FIAT LUX! Immortalare la luce, le ombre, il buio….e la straordinaria “Camera ottica” di Fontanellato (PR); di Roberto Volterri.

Immagine di apertura; la prima fotografia della storia! E’ stata ottenuta nell’estate del 1826 a Le Grass da Nièpce esponendo una lastra, ricoperta di bitume di Giudea, davanti alla finestra della casa dell’inventore. Appaiono i tetti delle case circostanti.

 

Fiat lux!
Immortalare la luce, le ombre, il buio…e la straordinaria “Camera ottica” di Fontanellato (PR)

di Roberto Volterri

 

Chiudete ermeticamente le finestre della stanza in cui effettuate l’esperimento, tappando bene le più piccole fessure, affinché la luce del giorno non possa entrarvi dall’esterno…”

Così esordisce – ovviamente in un italiano un po’ più aulico e appena meno comprensibile – il grande studioso di scienze naturali Giovanni Battista della Porta in un suo libro pubblicato a Napoli nel 1589 ed intitolato “Magia Naturalis, sive miraculi rerium naturalium”.

2-3. Immagine sopra; Il libro di Giovanbattista Della Porta in un’edizione del 1607. In basso l’edizione del 1560.

Nell’opera, a dire il vero infarcita anche di una consistente serie di ‘ricette’ ai limiti dell’impraticabile oltre che dell’incredibile, più esattamente nel Liber XIX dedicato alle esperienze di ottica, egli descrive la trisavola delle macchine fotografiche, la ‘camera oscura’.
“… Quindi con un succhiello praticate in un’imposta un solo forellino in forma di cono con il vertice verso il sole e la base aperta verso l’interno della stanza, la quale dovrà avere le pareti imbiancate o tappezzate di lenzuoli candidi…”.

Qui, il nostro scienziato, a volte in veste di ‘stregone’, commette un piccolo errore, quello di suggerire di tappezzare tutto l’interno della stanza di bianco, quando sarebbe bastato rendere candida solo la parte posta di fronte al foro.

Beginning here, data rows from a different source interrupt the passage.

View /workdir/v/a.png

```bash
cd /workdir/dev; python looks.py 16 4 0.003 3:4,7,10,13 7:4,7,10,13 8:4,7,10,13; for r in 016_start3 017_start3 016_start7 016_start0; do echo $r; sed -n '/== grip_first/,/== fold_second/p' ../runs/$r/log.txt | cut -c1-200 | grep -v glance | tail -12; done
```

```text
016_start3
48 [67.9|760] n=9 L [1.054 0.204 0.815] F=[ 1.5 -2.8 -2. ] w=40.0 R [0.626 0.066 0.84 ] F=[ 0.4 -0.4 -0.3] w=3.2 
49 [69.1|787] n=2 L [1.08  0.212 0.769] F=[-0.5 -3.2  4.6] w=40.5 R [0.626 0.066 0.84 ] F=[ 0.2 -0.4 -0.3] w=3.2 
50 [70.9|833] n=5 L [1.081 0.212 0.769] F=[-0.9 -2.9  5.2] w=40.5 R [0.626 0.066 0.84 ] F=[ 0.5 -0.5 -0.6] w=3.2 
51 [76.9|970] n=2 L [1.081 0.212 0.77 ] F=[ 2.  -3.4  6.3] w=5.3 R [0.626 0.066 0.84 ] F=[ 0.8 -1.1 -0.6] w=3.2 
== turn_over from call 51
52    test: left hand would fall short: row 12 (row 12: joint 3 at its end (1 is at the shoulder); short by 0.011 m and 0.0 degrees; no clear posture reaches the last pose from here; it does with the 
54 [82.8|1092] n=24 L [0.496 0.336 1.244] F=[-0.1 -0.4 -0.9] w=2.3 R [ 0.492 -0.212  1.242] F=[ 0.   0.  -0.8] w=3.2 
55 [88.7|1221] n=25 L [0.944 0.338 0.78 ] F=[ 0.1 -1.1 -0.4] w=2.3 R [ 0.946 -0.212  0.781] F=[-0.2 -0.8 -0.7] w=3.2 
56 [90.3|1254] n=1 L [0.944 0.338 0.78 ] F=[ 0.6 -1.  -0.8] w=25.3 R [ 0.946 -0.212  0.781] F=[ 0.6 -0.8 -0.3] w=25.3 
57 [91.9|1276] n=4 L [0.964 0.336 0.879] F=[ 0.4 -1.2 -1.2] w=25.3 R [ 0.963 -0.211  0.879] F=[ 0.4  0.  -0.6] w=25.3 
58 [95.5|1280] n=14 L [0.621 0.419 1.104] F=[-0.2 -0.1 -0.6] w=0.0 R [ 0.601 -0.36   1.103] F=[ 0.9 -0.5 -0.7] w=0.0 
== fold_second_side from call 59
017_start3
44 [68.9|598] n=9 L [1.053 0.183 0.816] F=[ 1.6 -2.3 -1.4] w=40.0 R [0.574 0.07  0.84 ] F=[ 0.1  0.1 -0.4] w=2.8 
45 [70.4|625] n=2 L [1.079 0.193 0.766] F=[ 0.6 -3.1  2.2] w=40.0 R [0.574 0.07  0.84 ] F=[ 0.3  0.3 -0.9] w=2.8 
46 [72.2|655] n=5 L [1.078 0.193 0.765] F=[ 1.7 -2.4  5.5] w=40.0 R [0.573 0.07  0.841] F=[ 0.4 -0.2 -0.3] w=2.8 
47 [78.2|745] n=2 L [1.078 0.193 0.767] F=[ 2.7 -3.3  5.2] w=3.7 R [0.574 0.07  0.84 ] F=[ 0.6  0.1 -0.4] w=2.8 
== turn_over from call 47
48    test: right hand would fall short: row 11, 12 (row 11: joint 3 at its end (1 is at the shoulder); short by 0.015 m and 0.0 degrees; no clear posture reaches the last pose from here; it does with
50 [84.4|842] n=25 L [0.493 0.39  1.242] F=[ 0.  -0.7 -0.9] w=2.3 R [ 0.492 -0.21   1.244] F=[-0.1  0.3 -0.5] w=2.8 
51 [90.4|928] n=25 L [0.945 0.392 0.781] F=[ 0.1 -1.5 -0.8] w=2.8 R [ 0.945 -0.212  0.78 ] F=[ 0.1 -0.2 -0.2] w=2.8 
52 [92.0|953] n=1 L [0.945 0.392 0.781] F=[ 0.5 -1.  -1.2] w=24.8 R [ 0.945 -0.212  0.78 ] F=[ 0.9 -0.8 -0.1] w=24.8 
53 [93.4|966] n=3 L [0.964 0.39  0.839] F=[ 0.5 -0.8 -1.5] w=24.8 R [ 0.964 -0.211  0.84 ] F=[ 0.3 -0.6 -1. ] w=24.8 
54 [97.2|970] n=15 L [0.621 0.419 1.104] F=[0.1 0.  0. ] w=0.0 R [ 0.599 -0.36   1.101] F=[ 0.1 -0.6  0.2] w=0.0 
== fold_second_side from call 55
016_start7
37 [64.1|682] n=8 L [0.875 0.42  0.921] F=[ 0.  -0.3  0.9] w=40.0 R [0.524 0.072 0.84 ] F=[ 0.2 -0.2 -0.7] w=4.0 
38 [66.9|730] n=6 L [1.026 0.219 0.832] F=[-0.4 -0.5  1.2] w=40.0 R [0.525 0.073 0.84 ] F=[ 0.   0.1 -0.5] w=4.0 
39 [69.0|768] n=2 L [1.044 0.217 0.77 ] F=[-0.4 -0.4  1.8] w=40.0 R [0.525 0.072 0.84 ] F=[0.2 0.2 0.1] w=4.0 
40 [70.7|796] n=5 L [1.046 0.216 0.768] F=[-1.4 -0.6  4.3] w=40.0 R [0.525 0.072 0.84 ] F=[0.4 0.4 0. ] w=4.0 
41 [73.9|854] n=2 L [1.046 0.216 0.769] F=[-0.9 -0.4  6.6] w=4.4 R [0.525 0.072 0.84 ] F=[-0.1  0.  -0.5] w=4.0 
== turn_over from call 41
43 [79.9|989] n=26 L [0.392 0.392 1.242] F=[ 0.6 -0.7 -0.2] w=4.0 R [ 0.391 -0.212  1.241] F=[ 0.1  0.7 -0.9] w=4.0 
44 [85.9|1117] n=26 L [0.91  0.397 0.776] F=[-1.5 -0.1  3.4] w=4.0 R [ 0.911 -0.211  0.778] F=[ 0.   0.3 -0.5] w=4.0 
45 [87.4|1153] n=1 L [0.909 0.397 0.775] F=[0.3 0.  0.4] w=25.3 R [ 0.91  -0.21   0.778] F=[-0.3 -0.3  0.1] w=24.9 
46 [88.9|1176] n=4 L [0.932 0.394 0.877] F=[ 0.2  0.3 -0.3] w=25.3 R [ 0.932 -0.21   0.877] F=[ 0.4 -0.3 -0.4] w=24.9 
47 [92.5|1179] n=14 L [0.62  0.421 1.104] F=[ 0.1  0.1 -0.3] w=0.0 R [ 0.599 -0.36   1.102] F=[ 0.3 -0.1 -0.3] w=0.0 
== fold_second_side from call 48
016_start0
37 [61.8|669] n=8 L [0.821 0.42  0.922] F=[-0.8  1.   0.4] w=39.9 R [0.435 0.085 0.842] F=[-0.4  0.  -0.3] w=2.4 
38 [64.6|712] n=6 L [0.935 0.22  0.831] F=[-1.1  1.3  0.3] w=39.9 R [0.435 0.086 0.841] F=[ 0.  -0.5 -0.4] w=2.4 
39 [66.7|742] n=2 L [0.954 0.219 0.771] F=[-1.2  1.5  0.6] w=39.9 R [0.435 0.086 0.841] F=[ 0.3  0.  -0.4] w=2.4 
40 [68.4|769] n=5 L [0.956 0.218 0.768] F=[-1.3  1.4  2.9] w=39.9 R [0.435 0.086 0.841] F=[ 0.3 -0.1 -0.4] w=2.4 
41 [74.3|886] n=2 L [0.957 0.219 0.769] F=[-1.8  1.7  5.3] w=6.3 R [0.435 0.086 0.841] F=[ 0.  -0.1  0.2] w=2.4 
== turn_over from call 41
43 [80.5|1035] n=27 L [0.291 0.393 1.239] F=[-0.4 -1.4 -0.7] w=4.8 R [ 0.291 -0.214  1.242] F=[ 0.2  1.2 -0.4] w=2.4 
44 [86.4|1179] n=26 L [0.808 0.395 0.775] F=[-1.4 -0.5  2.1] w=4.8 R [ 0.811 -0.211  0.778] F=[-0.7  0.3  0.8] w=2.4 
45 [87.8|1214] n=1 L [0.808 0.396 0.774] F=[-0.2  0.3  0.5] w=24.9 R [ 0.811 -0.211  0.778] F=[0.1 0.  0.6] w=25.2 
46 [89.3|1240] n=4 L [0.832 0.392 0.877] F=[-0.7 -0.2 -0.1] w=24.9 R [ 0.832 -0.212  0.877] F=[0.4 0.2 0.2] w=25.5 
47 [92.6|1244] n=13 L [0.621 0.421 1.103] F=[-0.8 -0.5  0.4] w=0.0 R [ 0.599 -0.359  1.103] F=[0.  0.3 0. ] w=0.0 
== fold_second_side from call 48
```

Anzi, come appare ben chiaro, aprendo una qualsiasi macchina fotografica ‘analogica’ – insomma quelle con il caro, vecchio rullino – l’interno è rigorosamente nero, proprio per evitare indesiderabili riflessi.

“… In tal modo, – egli prosegue – proiettate sullo schermo bianco, vi appariranno tutte le persone che passano per la via e le potrete veder procedere con la testa in basso…”.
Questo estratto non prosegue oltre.